I agree with the poster who said unless this had happened before, then surely all the OP needed to do was give the DP a telling off along the lines of 'don't you ever speak to my son like that again' and move on. Kicking him out was a massive overreaction with devastating consequences for her other DC who it seems she didn't consider at all due to the previous issues with her older son. She's taken away their SAHD, primary carer, with barely a thought for how it will affect them.

Sorry, although he lost it and went a bit too far, when you consider the big picture its a massive overreaction to kick him out.

FlowerPot1234 · 25/10/2017 09:26

mrspatel77
dadshere are you for real? How worrying that you condone such violent behaviour!

Confused Eh? Where was there violent behaviour?

Oddmanout · 25/10/2017 09:41

Agree with flowerpot, where was the violence here?
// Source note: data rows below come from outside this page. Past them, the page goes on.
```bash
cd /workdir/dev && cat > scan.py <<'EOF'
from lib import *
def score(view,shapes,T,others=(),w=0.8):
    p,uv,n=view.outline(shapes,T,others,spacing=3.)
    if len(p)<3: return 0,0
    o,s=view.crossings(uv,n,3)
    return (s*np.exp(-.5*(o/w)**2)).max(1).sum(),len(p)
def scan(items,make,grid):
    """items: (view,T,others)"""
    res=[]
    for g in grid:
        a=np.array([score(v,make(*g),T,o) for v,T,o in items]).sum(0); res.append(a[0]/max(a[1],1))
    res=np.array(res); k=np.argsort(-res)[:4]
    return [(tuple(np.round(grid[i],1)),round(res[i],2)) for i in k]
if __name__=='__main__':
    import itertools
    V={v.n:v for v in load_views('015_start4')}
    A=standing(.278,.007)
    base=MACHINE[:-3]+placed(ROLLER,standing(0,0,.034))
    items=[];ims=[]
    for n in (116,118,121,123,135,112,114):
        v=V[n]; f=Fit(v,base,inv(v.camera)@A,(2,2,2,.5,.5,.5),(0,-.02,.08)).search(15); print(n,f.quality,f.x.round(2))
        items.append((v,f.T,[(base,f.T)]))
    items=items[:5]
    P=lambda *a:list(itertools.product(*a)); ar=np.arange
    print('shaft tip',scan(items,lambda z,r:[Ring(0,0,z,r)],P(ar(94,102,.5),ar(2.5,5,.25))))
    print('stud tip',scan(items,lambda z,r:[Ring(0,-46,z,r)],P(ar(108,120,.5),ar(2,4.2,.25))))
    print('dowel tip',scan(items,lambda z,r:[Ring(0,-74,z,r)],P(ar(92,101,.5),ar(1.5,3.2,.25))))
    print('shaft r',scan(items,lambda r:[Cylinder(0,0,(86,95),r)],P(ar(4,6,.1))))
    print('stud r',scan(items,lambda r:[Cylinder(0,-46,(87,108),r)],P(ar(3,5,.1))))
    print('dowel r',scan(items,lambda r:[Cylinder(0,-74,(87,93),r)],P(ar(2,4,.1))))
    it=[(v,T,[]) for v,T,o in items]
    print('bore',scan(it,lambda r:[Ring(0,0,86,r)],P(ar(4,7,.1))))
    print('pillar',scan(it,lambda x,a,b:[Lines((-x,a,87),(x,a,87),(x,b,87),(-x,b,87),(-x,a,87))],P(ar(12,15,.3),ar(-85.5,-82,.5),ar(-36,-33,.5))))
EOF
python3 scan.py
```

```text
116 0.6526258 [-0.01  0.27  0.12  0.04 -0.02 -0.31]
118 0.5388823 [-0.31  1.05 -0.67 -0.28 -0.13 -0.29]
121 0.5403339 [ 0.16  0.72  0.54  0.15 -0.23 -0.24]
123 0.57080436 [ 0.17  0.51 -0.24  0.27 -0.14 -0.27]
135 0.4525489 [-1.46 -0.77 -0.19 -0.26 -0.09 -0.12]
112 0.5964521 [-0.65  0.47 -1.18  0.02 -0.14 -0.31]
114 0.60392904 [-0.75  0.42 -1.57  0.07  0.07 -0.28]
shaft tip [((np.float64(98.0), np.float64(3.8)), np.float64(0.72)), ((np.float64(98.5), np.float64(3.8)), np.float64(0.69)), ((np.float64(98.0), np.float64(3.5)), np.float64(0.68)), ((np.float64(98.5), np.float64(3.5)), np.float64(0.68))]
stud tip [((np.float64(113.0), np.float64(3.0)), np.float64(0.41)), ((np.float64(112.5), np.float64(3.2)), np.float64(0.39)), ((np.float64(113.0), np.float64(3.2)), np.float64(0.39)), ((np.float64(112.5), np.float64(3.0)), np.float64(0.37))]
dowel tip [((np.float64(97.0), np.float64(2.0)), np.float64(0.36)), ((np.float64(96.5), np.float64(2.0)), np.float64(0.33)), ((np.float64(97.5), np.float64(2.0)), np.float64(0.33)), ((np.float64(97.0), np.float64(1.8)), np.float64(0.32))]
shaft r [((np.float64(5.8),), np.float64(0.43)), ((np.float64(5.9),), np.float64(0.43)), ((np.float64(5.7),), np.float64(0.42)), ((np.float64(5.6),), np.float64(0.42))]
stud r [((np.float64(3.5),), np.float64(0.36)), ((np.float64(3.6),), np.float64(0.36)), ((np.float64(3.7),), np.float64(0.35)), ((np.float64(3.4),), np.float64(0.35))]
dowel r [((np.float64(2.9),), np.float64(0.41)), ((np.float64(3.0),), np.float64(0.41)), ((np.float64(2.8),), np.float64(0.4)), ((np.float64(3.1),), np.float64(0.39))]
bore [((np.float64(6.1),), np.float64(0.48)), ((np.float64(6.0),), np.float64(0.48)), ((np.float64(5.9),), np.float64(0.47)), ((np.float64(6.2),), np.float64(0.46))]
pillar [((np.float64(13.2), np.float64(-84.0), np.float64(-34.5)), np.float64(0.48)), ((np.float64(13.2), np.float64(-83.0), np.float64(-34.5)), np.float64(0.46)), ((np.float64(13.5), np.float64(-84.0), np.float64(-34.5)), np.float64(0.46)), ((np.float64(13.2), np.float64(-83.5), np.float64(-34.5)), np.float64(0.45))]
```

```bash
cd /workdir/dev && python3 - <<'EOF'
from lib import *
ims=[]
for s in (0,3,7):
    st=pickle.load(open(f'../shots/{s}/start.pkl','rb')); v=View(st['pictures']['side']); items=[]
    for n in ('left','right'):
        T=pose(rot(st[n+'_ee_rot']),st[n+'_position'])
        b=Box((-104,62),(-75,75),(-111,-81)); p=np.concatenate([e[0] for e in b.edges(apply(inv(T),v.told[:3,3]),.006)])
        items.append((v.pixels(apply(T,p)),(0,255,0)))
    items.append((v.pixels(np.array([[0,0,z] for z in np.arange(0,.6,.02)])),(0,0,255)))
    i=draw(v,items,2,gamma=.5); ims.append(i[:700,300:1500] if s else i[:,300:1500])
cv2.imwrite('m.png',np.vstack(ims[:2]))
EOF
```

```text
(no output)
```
BaronessEllaSaturday · 25/10/2017 09:49

The minimizing and excusing going on is ridiculous, comparing it to getting down to talk face to face with a toddler ffs. If a poster came on and said their dp had screamed and sworn at them in a threatening manner an inch from their face it would be unanimous ltb, no-one would suggest she deserved it no matter what she had done so why should a child have to accept it.

Offred · 25/10/2017 09:56

Some of the posters on this thread are just horrendous people... horrendous people saying some really horrible things...

DixieNormas · 25/10/2017 10:09

This reply has been deleted

Message withdrawn at poster's request.

Oddmanout · 25/10/2017 10:10

Offred - Just because you don't agree doesn't make people horrendous. Everyone is entitled to an opinion.

Cambionome · 25/10/2017 10:21

I agree with Offred - some of the posts on her are just totally lacking in empathy and basic kindness.